Not a new version of the app this time, but still a big update: we’ve launched improved our marathon plan and also added new ones. What are those adjustments/improvements and how do you activate them? Read all about it in this blog.

_ Some minor adjustments

Typing and language errors have been corrected, as has the in-app display of some workouts. The famous pyramid training sessions that we received so many questions about via mail, pm’s and in our FB community are finally displayed correctly 😅.

In addition, the famous long runs were also adjusted a bit. Depending on your fitness level, they were sometimes a bit too long. The impact on fatigue, and linked to it the quality of your next training, was too negative. That balance has now been restored, so that you can ‘trust the process’ even more.
This is a small adjustment, but an essential one.

_ Some major adjustments

I already mentioned in the previous post that thanks to the last update I have more flexibility when it comes to writing training plans. I have eagerly made use of that flexibility.

Recap: Until now there were 5 training plans per typical race distance (+ intermediate distances (from half to full marathon) and ultra distances (currently 45k to 60k)), which were based on your fitness level. Within those 5 plans, the hyperpersonalization took place to your specific pace zones.
The basic schedule was based on 4 training sessions per week, where 1 was added (2 for the marathon) or 1 was removed. Those who opted for 3 training sessions therefore received the first 3 priorities of that basic schedule of 4 training sessions. Albeit there’s nothing wrong with that, I wanted it to be improved.

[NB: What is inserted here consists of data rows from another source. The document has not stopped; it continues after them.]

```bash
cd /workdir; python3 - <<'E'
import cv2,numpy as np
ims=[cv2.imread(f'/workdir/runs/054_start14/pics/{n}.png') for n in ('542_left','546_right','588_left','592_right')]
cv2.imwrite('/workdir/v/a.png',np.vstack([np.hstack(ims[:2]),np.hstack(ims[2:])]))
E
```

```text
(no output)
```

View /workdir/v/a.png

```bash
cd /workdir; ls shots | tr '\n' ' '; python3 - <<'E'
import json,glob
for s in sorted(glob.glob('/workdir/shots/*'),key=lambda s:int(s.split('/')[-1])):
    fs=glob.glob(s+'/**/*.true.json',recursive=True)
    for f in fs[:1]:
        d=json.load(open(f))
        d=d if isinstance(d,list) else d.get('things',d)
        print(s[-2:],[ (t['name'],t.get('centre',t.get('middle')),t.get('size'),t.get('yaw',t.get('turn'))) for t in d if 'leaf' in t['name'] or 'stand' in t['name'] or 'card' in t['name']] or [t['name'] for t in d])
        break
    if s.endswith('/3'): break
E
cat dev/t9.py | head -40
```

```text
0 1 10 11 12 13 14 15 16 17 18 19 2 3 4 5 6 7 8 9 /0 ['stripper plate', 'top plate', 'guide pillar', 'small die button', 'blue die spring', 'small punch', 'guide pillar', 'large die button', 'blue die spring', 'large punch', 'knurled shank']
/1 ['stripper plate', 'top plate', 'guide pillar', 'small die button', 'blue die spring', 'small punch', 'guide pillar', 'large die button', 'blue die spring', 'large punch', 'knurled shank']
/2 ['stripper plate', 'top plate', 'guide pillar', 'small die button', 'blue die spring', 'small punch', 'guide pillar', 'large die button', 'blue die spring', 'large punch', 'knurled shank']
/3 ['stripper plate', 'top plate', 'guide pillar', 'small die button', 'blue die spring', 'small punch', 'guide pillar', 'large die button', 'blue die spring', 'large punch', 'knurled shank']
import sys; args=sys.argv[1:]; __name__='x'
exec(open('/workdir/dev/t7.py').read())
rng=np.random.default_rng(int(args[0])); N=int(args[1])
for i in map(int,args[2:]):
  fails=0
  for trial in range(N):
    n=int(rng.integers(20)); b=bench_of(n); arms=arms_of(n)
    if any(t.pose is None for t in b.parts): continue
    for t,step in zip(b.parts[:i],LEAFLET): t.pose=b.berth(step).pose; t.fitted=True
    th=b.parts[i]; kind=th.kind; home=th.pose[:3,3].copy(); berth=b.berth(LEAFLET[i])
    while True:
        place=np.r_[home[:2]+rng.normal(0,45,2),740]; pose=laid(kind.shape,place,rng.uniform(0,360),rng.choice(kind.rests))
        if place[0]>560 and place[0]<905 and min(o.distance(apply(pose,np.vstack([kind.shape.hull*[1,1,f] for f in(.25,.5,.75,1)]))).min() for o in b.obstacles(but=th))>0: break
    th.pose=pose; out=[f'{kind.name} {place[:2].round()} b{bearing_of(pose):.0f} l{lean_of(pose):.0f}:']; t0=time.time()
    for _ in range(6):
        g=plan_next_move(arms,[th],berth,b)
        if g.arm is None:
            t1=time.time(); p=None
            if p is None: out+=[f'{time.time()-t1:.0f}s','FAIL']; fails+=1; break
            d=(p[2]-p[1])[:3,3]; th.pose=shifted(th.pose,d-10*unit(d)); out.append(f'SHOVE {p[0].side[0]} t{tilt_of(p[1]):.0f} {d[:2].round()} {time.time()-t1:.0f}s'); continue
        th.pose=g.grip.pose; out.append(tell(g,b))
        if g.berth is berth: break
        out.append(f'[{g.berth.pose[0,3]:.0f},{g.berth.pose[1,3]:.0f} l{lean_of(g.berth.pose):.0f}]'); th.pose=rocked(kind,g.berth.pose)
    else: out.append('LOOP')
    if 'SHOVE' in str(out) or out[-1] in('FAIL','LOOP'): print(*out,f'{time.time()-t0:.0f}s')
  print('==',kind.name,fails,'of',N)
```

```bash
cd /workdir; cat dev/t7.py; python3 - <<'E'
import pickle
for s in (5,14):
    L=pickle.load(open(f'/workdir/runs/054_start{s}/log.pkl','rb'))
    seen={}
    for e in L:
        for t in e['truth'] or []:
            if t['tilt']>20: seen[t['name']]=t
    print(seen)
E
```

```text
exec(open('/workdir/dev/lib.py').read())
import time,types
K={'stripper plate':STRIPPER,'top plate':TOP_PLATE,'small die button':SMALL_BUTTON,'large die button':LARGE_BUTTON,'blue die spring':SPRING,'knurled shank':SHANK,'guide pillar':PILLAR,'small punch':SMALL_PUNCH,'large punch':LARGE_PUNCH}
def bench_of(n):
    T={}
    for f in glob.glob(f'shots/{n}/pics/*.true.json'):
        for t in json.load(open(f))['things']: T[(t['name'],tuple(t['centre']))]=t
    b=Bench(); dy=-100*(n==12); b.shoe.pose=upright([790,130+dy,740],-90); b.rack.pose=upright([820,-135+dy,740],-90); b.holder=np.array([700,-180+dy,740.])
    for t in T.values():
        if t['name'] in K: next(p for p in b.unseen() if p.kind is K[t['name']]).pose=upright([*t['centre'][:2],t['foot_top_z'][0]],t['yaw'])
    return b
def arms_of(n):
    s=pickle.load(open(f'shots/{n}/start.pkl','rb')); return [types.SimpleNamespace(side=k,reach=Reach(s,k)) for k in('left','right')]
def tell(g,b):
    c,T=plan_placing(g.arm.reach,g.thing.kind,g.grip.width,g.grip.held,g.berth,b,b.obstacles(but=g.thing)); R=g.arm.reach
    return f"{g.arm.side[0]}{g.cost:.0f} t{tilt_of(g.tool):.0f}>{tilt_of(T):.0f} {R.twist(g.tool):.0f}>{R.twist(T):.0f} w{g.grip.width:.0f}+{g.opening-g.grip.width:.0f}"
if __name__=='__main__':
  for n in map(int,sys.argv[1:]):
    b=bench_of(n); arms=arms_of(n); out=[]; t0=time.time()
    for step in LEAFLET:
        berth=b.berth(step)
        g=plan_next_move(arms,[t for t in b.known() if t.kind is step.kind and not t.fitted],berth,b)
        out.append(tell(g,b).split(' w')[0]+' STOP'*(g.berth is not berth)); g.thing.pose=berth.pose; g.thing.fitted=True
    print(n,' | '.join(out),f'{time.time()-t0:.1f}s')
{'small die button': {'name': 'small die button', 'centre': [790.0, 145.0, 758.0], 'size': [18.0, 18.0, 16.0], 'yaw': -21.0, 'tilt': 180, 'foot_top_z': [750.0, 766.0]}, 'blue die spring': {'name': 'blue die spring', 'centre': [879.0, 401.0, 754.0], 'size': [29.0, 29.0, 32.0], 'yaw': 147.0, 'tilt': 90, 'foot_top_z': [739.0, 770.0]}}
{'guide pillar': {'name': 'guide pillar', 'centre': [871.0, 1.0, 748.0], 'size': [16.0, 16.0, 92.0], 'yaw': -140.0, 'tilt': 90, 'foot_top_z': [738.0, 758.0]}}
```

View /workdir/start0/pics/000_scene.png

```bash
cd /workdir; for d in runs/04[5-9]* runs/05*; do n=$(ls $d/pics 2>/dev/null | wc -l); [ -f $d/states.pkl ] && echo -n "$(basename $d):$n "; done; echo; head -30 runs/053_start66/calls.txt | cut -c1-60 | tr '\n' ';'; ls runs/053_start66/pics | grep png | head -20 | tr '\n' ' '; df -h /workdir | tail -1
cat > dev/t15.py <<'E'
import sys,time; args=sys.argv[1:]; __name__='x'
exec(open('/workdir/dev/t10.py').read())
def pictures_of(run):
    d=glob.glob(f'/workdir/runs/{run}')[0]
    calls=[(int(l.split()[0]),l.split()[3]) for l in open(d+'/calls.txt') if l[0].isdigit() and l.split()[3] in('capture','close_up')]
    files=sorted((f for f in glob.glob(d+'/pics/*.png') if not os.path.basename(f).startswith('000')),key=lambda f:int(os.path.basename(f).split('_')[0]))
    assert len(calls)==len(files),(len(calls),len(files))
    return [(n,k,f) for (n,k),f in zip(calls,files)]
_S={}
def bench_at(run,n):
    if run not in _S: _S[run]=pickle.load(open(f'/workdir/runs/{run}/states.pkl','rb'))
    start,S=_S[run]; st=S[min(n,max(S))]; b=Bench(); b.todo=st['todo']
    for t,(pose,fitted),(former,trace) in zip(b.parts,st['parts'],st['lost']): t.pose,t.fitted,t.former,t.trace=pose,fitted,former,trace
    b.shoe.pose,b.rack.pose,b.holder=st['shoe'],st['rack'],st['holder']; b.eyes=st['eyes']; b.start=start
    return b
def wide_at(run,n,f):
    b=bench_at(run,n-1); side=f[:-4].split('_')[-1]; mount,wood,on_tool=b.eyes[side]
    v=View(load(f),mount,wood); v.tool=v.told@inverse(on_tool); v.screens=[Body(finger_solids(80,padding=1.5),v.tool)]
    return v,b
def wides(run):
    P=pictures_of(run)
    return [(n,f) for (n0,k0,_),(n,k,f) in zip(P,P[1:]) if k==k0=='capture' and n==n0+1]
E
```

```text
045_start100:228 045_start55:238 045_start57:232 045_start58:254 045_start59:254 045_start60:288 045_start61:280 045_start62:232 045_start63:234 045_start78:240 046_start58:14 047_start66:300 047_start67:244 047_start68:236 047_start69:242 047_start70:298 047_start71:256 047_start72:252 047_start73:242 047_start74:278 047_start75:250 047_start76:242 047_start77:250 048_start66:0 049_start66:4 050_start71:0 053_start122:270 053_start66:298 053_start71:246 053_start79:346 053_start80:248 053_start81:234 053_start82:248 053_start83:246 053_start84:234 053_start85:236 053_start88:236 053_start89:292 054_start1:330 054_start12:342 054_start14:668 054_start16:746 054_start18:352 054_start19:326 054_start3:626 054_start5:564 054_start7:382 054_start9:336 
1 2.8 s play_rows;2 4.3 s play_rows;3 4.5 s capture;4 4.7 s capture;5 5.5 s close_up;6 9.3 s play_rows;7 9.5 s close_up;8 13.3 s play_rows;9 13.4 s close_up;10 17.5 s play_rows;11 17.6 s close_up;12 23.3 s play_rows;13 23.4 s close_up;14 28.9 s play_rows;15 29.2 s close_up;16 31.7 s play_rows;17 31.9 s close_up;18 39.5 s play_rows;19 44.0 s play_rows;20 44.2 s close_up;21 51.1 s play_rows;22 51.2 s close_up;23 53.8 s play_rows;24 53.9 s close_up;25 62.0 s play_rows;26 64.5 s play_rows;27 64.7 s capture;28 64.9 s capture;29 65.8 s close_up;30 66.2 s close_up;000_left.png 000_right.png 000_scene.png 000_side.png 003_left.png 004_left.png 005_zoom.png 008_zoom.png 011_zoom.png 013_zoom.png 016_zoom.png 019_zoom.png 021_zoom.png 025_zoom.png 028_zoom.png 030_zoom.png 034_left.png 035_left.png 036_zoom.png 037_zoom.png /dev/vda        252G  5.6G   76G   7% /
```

From now on there is no limit anymore: we can upload separate plans based on the number of training days and not just based on the target distance. For those who train less than 4x and more than 5x, that is a blessing.

Plans for 3 days
I have now created specific marathon plans for 3 training days, not purely based on the first 3 priorities of our basic schedule. This means that there is more variety in the training sessions (no longer the fixed pattern of tempo runs, intervals & LSD), and thanks to that variation, also a better ratio between load capacity and training load. That’s important for the marathon because now we focus (even) more on aerobic work. And let that of course also be the zone you need the most during your marathon.

Plans for 6 or 7 days
In addition, there are now also marathon plans for those who want to train 7/7. From 6(+) training days a week you will also be presented a completely new training plus. No longer the 4 + 2 from the past.
Here I have applied my learning from the classes that I took from the last few months. For example, the recovery sessions became shorter and are therefore real recovery runs again: slow and short(er). The basic schedule also includes a part of the weekly volume in that session – you have to get it somewhere, don’t you? If you train 6 or 7 times per week, you will get that volume from other sessions.
You will also see new training forms appear in those plans and we have added an extra performance category. Until now, we didn’t have an ideal solution for the fast runners (2h45 and faster).
About those training forms: we have reduced the anaerobic work a bit more and exchanged it for e.g. intervals where you start quickly (an immediate ‘rise’ in your energy system) and then slow down to a basic pace but still be in the higher energy system than when you were running a flat, but faster, basic pace. I also brought more variety to the tempo runs, with even more variety in blocks and pace. Because variety is what you like, so that’s what we work on. Later we may also apply these new training forms to the plans with fewer training days.

_ How to activate?

The changes are so big that we couldn’t just overwrite the current plans. Are you now in your marathon prep – specifically less than 12 weeks ahead of your goal? Then I advise you to create a new plan.

_ The other distances

In the coming weeks we will tackle the other distances in the same way. It was logic to me that the marathon had priority: marathon preparations are in full force. Since yesterday, we’re able to adjust the support plans as well. That will be my next priority, because that’s where the biggest improvements can take place. But you will read about that in a next blog post!